Additionally, transporting Venezuelan oil is not easy.
It is difficult to deliver Venezuelan oil to India, even when refineries can manage it.
How difficult it can be is demonstrated by a recent shipment. Nearly a million barrels of Boscan crude were on board the tanker Ottoman Sincerity when it reached the port of Sikka. Before arriving in India, the oil had been moved between ships close to Aruba.Venezuelan oil frequently uses this type of ship-to-ship transfer due to the country's few and antiquated ports. Additionally, there are operational and financial hazards. Because oil quality varies and delays are common, shipping companies are often reluctant. Additionally, PDVSA frequently requires upfront payment, which puts customers at greater risk and requires significant financial commitments.
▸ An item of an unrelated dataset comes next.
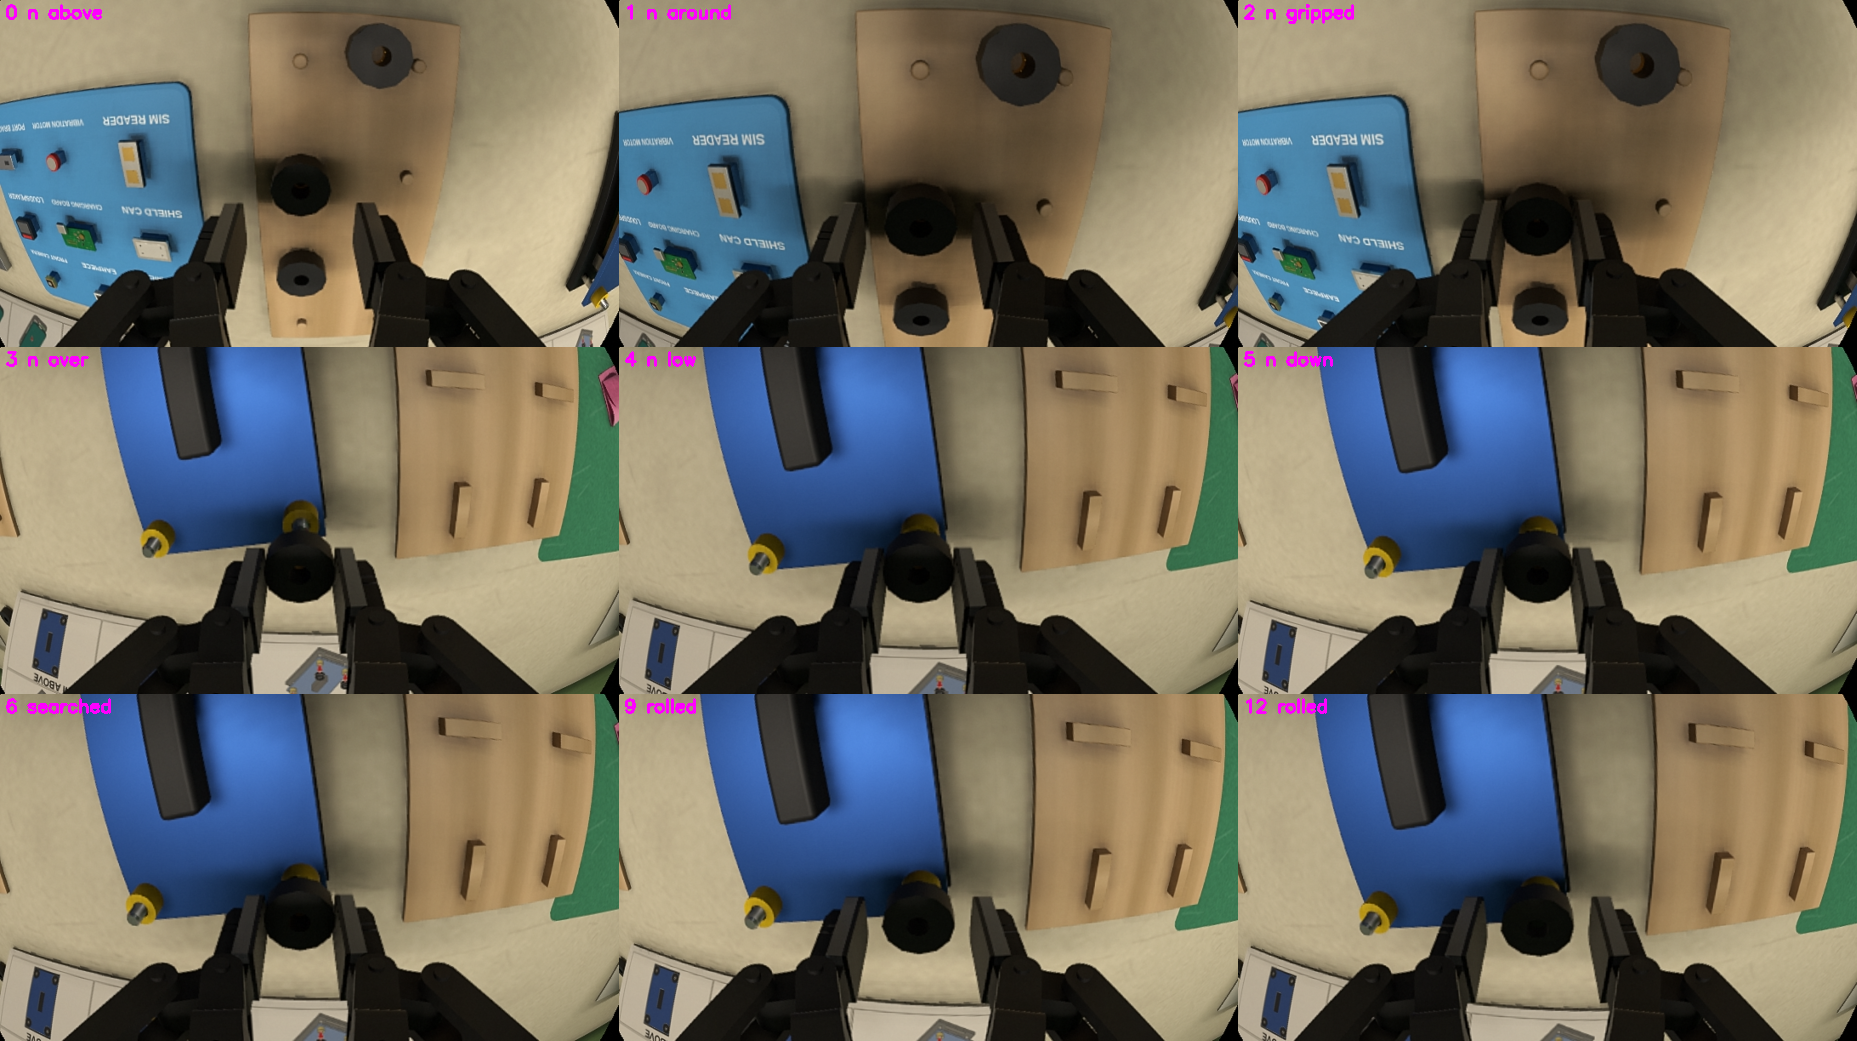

Rodriguez's visit is also likely to bring to light a historical India-Venezuela file: ONGC Videsh has over $500 million in dividends that have been trapped in Venezuela since 2014 due to its ownership of the San Cristobal project. That overhang will need to be addressed in any extended energy cooperation between Venezuela and India.

Only if Washington keeps the door open will the discount math be effective. The February interim US-India trade agreement, which reduced tariffs on Indian imports from 25% to 18% and eliminated the punitive tax, effectively dropped Trump's threat of a 25% secondary penalty against purchasers of Venezuelan oil. However, there are conditions attached to that exception. The deadline for the larger US-India trade agreement is July 24; if it expires, Indian exporters would return to high tariffs, and the political cover for Venezuelan purchases will once again be reduced.
According to Kpler data reported by Bloomberg, India is anticipated to purchase the most Venezuelan oil in six years,based on Kpler data that Bloomberg cited. According to US Energy Secretary Chris Wright, Venezuela might boost production by 30–40% by 2026, adding an additional 300,000–400,000 barrels per day. However, given years of decline and underinvestment in Venezuela's oil industry, that estimate seems dubious.